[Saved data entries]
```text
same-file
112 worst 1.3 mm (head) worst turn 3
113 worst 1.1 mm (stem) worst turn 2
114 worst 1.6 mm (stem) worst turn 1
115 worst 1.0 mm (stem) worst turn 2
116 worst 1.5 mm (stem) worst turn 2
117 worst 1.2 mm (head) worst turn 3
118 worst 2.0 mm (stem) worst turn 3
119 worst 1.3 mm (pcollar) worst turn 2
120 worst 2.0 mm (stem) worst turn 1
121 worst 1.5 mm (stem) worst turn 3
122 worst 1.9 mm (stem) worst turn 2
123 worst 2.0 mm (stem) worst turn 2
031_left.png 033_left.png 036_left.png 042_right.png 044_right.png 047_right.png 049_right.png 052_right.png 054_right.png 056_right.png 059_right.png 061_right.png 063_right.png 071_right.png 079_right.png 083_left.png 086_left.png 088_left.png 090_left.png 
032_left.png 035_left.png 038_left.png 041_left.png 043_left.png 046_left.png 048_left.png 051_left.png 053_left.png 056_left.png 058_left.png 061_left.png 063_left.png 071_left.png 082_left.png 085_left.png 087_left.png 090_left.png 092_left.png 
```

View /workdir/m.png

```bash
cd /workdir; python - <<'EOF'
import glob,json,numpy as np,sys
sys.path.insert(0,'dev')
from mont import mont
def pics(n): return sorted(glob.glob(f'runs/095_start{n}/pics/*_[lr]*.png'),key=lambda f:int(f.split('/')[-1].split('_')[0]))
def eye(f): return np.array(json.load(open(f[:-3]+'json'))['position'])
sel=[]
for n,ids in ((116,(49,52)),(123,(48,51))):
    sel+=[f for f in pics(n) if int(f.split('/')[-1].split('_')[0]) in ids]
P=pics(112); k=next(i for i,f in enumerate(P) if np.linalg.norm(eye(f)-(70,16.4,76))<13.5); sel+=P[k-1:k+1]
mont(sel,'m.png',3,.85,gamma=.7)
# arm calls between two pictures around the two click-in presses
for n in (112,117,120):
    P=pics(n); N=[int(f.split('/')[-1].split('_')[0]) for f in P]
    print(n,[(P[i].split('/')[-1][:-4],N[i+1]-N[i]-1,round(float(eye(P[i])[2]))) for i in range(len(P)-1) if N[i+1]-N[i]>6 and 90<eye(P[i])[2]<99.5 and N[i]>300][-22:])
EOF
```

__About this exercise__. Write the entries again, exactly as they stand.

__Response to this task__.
```text
same-file
112 worst 1.3 mm (head) worst turn 3
113 worst 1.1 mm (stem) worst turn 2
114 worst 1.6 mm (stem) worst turn 1
115 worst 1.0 mm (stem) worst turn 2
116 worst 1.5 mm (stem) worst turn 2
117 worst 1.2 mm (head) worst turn 3
118 worst 2.0 mm (stem) worst turn 3
119 worst 1.3 mm (pcollar) worst turn 2
120 worst 2.0 mm (stem) worst turn 1
121 worst 1.5 mm (stem) worst turn 3
122 worst 1.9 mm (stem) worst turn 2
123 worst 2.0 mm (stem) worst turn 2
031_left.png 033_left.png 036_left.png 042_right.png 044_right.png 047_right.png 049_right.png 052_right.png 054_right.png 056_right.png 059_right.png 061_right.png 063_right.png 071_right.png 079_right.png 083_left.png 086_left.png 088_left.png 090_left.png 
032_left.png 035_left.png 038_left.png 041_left.png 043_left.png 046_left.png 048_left.png 051_left.png 053_left.png 056_left.png 058_left.png 061_left.png 063_left.png 071_left.png 082_left.png 085_left.png 087_left.png 090_left.png 092_left.png 
```

View /workdir/m.png

```bash
cd /workdir; python - <<'EOF'
import glob,json,numpy as np,sys
sys.path.insert(0,'dev')
from mont import mont
def pics(n): return sorted(glob.glob(f'runs/095_start{n}/pics/*_[lr]*.png'),key=lambda f:int(f.split('/')[-1].split('_')[0]))
def eye(f): return np.array(json.load(open(f[:-3]+'json'))['position'])
sel=[]
for n,ids in ((116,(49,52)),(123,(48,51))):
    sel+=[f for f in pics(n) if int(f.split('/')[-1].split('_')[0]) in ids]
P=pics(112); k=next(i for i,f in enumerate(P) if np.linalg.norm(eye(f)-(70,16.4,76))<13.5); sel+=P[k-1:k+1]
mont(sel,'m.png',3,.85,gamma=.7)
# arm calls between two pictures around the two click-in presses
for n in (112,117,120):
    P=pics(n); N=[int(f.split('/')[-1].split('_')[0]) for f in P]
    print(n,[(P[i].split('/')[-1][:-4],N[i+1]-N[i]-1,round(float(eye(P[i])[2]))) for i in range(len(P)-1) if N[i+1]-N[i]>6 and 90<eye(P[i])[2]<99.5 and N[i]>300][-22:])
EOF
```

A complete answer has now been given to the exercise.